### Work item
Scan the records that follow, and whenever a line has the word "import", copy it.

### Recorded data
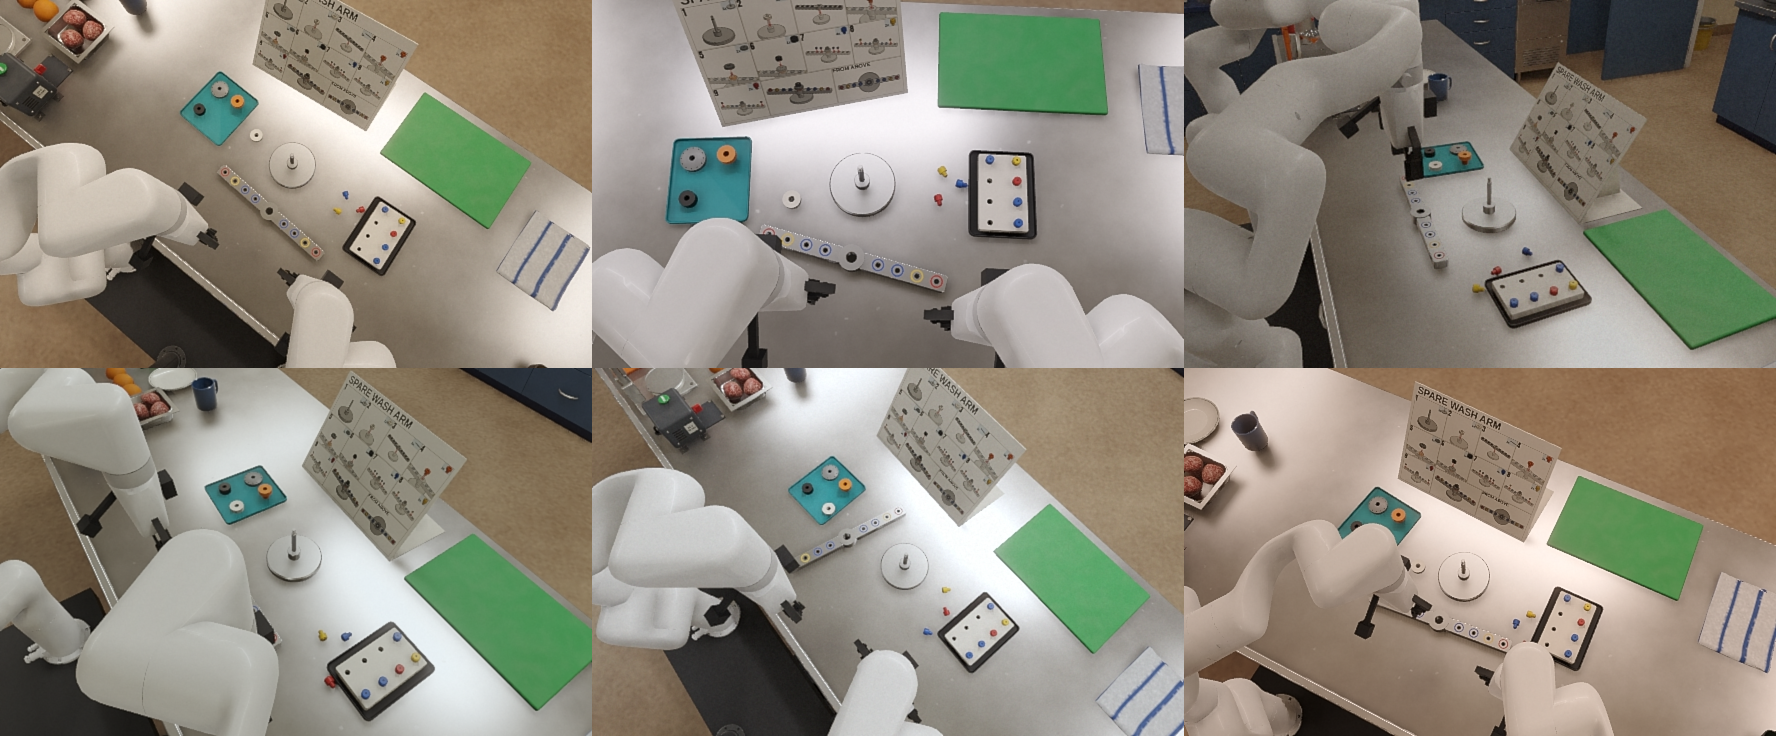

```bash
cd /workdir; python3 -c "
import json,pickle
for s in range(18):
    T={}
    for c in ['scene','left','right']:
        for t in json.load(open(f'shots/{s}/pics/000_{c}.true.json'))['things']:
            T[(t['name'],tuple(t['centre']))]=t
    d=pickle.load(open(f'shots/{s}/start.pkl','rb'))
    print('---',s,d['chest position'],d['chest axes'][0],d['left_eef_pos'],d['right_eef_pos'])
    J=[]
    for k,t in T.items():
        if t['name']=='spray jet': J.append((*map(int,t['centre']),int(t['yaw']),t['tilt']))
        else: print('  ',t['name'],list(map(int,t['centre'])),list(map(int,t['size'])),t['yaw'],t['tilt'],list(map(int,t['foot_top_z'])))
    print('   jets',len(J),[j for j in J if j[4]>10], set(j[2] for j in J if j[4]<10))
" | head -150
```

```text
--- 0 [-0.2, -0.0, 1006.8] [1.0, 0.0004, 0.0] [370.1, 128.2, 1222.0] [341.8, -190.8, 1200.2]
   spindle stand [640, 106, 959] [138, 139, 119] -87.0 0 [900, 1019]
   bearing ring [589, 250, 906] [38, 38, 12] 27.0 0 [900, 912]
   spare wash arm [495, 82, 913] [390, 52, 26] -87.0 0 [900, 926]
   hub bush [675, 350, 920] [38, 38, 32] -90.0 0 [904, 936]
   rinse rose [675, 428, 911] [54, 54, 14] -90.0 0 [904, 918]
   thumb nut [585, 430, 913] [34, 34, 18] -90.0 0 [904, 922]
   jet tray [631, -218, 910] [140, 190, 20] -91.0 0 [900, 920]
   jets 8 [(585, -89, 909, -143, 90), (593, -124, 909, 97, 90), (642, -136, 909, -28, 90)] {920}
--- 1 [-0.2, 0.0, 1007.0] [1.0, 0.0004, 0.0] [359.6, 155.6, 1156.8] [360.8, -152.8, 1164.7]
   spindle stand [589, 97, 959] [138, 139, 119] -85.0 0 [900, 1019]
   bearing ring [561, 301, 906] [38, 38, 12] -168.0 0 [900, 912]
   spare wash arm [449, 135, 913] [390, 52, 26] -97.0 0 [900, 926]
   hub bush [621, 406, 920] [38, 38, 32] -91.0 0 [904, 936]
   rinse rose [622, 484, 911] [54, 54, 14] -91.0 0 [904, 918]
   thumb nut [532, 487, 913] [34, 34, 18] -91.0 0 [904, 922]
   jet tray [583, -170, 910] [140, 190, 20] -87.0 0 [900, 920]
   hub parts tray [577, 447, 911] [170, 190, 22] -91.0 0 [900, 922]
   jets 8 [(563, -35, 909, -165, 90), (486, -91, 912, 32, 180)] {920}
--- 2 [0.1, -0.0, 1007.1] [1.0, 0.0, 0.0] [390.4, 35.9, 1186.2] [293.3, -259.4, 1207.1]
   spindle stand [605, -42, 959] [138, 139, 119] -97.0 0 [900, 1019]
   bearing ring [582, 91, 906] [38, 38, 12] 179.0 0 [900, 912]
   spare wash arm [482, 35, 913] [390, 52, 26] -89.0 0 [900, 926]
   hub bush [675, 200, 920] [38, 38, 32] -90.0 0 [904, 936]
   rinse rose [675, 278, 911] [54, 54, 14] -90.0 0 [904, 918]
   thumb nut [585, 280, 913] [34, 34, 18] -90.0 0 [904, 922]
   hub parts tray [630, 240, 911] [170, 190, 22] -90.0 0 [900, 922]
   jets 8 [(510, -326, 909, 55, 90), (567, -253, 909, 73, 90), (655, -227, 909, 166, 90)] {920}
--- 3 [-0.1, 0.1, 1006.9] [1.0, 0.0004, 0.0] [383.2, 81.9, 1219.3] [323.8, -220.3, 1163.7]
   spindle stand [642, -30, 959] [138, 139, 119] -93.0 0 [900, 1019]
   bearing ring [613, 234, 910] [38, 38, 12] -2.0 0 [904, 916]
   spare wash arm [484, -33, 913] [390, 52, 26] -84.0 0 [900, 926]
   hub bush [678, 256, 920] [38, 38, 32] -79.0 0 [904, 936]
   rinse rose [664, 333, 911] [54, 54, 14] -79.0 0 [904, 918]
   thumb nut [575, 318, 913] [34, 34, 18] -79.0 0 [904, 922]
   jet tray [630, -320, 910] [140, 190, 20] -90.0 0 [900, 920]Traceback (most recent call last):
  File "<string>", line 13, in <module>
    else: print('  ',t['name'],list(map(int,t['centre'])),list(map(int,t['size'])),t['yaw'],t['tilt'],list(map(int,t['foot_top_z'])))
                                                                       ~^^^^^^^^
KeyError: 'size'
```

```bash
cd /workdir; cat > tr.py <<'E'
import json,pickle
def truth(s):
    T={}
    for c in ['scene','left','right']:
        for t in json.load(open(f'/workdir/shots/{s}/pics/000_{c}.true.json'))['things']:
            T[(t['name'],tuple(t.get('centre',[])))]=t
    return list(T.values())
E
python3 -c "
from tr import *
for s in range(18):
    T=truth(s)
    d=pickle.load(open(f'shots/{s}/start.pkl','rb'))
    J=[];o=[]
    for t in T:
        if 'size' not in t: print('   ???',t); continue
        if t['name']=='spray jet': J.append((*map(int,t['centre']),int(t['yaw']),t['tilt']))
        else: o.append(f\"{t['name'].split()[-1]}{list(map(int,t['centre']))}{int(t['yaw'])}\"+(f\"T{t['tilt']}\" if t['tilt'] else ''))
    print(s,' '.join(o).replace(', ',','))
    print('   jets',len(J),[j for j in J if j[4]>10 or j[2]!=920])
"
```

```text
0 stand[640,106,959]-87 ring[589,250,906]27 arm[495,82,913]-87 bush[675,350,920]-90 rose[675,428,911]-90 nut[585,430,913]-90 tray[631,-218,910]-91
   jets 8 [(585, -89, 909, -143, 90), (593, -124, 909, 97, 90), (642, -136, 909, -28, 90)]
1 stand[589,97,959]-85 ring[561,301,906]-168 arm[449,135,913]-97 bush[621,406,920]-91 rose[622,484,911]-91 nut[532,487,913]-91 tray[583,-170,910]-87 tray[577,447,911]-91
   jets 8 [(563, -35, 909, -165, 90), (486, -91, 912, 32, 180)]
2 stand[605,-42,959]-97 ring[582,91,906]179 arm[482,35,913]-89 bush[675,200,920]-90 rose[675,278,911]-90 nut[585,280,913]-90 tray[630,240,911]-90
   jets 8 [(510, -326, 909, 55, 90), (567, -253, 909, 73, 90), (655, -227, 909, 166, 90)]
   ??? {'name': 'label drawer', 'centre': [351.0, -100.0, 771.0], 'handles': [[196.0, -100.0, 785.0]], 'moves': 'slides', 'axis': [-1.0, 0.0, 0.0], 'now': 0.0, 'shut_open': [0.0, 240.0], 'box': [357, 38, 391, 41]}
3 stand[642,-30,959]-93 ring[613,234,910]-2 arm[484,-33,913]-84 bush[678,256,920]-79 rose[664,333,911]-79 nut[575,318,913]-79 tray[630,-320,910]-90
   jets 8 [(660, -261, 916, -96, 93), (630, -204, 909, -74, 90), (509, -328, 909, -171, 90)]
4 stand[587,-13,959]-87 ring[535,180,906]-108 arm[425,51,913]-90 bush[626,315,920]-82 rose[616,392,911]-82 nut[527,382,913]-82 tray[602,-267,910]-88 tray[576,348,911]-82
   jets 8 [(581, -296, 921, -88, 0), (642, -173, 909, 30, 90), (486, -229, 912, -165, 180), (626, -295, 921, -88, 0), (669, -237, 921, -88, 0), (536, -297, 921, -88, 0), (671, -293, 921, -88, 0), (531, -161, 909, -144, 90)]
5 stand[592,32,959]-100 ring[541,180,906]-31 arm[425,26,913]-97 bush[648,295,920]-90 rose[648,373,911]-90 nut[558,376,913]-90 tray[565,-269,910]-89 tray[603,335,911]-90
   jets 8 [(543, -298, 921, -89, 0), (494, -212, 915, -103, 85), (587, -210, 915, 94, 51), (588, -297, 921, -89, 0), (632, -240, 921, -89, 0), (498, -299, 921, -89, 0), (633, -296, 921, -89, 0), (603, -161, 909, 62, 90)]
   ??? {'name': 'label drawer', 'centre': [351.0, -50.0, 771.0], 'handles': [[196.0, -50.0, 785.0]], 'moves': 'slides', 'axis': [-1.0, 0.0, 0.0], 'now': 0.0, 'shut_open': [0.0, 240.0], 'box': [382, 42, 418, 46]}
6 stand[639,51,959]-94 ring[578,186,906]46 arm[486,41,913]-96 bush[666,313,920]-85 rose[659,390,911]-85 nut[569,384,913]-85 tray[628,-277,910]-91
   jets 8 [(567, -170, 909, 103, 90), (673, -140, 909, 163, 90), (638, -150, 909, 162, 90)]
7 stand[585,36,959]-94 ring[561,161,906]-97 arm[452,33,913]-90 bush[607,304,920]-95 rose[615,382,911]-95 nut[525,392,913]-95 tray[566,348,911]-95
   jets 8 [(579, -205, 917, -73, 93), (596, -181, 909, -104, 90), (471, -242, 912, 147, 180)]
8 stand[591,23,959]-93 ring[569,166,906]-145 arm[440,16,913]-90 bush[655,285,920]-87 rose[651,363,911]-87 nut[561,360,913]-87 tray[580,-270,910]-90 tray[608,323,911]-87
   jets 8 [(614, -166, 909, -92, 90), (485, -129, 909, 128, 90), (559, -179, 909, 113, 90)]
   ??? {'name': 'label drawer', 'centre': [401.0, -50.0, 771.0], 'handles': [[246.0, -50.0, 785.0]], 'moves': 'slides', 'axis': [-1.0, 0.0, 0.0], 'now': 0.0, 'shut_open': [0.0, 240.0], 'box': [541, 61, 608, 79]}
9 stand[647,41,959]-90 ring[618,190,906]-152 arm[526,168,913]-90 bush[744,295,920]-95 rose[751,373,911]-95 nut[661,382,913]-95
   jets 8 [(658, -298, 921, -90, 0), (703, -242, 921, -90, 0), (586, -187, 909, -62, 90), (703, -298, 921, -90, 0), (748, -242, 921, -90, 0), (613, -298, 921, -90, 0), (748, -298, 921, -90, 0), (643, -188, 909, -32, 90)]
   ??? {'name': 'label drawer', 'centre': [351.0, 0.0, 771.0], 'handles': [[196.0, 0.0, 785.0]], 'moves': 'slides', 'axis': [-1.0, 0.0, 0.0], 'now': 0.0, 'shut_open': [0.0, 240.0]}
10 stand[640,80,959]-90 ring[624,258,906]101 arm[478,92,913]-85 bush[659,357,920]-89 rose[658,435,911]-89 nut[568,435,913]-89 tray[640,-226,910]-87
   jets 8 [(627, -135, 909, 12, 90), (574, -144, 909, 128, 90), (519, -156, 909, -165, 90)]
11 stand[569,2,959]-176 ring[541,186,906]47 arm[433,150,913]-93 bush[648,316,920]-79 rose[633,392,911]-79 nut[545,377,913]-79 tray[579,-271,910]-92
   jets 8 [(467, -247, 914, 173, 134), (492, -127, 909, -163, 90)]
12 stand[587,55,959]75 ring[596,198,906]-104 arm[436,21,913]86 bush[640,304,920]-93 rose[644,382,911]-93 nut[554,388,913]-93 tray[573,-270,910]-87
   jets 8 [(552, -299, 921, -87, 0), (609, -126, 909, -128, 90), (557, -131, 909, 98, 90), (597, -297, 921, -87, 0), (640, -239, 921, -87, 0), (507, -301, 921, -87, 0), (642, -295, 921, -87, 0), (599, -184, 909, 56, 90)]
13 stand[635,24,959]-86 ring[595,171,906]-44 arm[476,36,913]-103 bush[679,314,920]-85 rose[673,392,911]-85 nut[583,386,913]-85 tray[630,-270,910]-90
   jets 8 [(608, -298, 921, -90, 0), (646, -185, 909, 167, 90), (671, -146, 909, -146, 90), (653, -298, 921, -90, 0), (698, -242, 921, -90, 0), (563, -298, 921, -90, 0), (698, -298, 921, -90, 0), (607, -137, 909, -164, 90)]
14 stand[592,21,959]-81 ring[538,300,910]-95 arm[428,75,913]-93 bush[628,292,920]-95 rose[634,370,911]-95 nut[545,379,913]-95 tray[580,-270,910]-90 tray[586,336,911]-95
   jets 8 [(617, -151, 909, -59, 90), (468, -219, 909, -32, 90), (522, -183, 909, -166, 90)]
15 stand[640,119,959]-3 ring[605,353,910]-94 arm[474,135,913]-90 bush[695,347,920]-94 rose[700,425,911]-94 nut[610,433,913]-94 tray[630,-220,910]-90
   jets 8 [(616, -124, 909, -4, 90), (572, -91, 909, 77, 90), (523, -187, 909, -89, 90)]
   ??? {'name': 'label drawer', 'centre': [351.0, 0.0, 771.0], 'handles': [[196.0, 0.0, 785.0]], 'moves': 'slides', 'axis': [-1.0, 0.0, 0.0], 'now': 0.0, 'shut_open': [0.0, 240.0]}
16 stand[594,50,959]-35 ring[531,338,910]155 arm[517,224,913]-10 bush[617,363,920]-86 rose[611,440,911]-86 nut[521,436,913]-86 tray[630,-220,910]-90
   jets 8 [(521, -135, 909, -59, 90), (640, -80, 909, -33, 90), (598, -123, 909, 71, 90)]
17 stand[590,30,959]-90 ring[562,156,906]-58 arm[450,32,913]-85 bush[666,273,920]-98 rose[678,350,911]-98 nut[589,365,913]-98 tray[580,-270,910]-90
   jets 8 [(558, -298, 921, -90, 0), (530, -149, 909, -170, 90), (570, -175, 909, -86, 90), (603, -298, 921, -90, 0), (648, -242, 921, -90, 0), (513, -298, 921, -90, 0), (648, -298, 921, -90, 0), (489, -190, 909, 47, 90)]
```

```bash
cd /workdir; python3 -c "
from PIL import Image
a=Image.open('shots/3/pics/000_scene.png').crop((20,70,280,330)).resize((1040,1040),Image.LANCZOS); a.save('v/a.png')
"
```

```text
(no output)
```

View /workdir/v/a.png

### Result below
import json,pickle
import json,pickle
from tr import *
from PIL import Image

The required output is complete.